The whole sentence could use some more punctuation marks, like so:

A large number of young people across different countries are affected, with considerable impact on health care systems and society as a whole. Since spread via social media is no longer restricted to specific locations such as local communities or school environments, spread via social media is no longer restricted to specific locations such as schools or towns.

The second sentence both says the same thing twice and actually doesn't make any sense when you parse it.

> Since spread via social media is no longer restricted to specific locations such as local communities or school environments, spread via social media is no longer restricted to specific locations such as schools or towns.

The sequence "spread via social media is no longer restricted to specific locations" appears in exactly that sequence twice in that sentence. If you cut the redundancy down to "spread via social media is no longer restricted to specific locations", that doesn't make sense either since social media was never restricted to specific locations.

I'm not saying it's definitely written entirely by GPT, but mindlessly repeating sequences is very GPT-like behavior. Maybe academics are using GPT to pad their word count? Or maybe the authors and their editors just need more coffee?
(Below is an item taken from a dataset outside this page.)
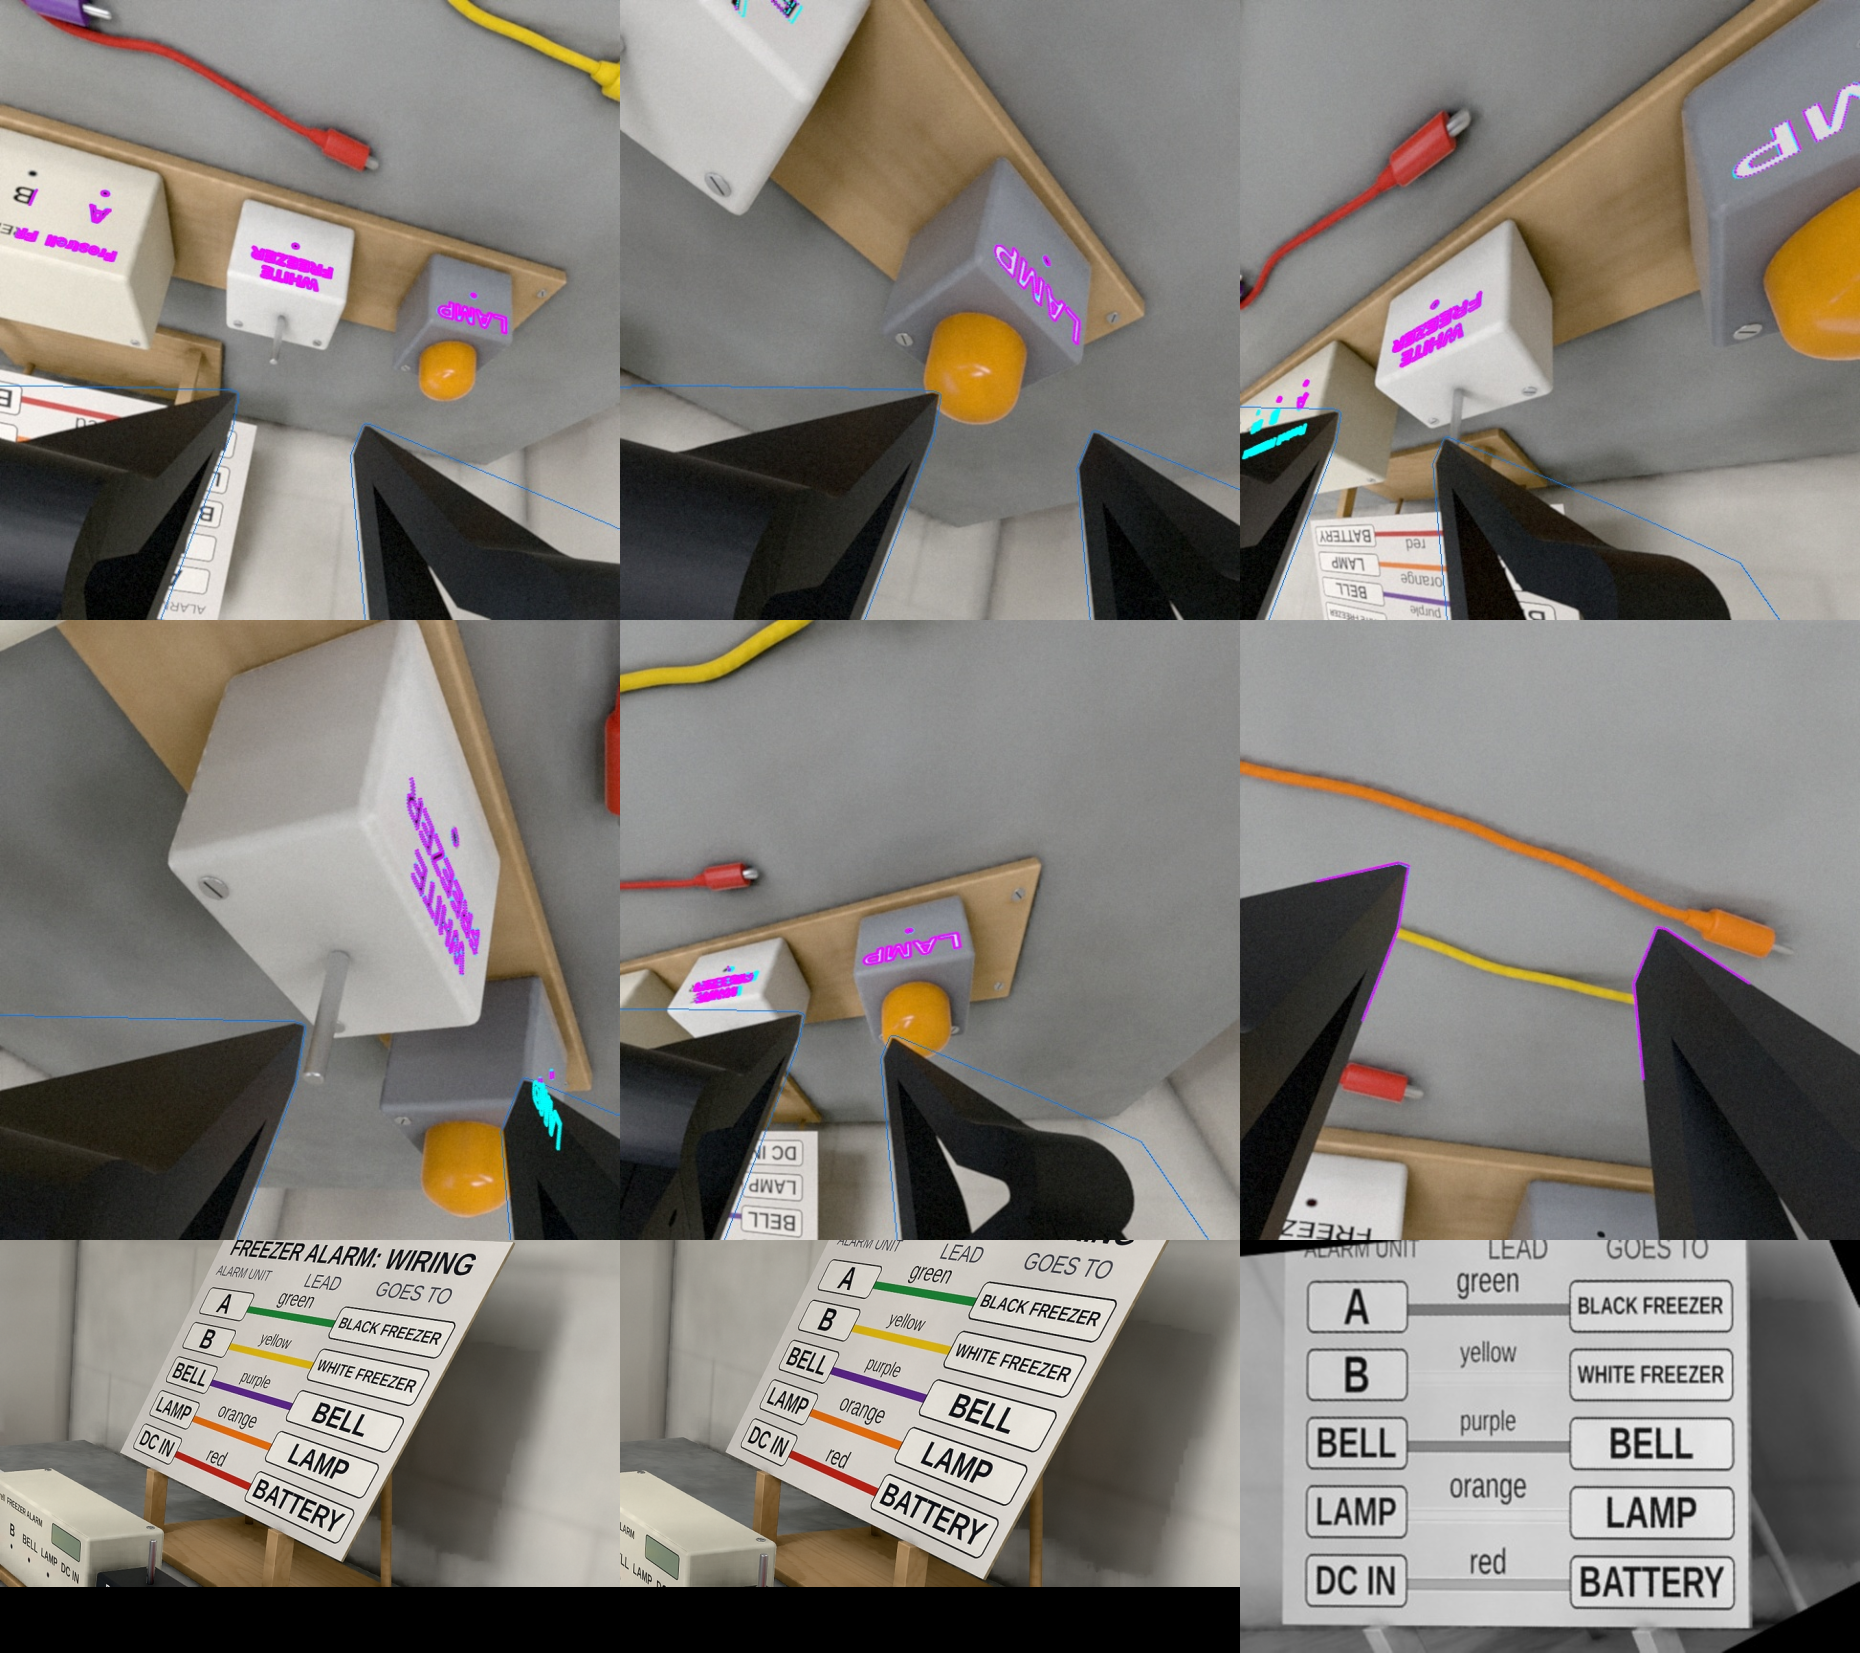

As someone in academia, that reads just like a sentence that wasn't peer reviewed by a native English speaker.
Yes, I too got to that sentence and thought "Are we being pranked by a GPT-written academic article?"
I think someone's just been steeped in academia a little too long.
It's just missing a comma.
A comma would help, but it's not just that.

They used the phrase "spread via social media" and pointed out that spread isn't locally restricted anymore twice for no reason. They're also using circular reasoning. A more concise way to phrase this would have been:

> since [the images and videos] are shared via social media, spread is no longer restricted to specific locations such as local communities or school environments.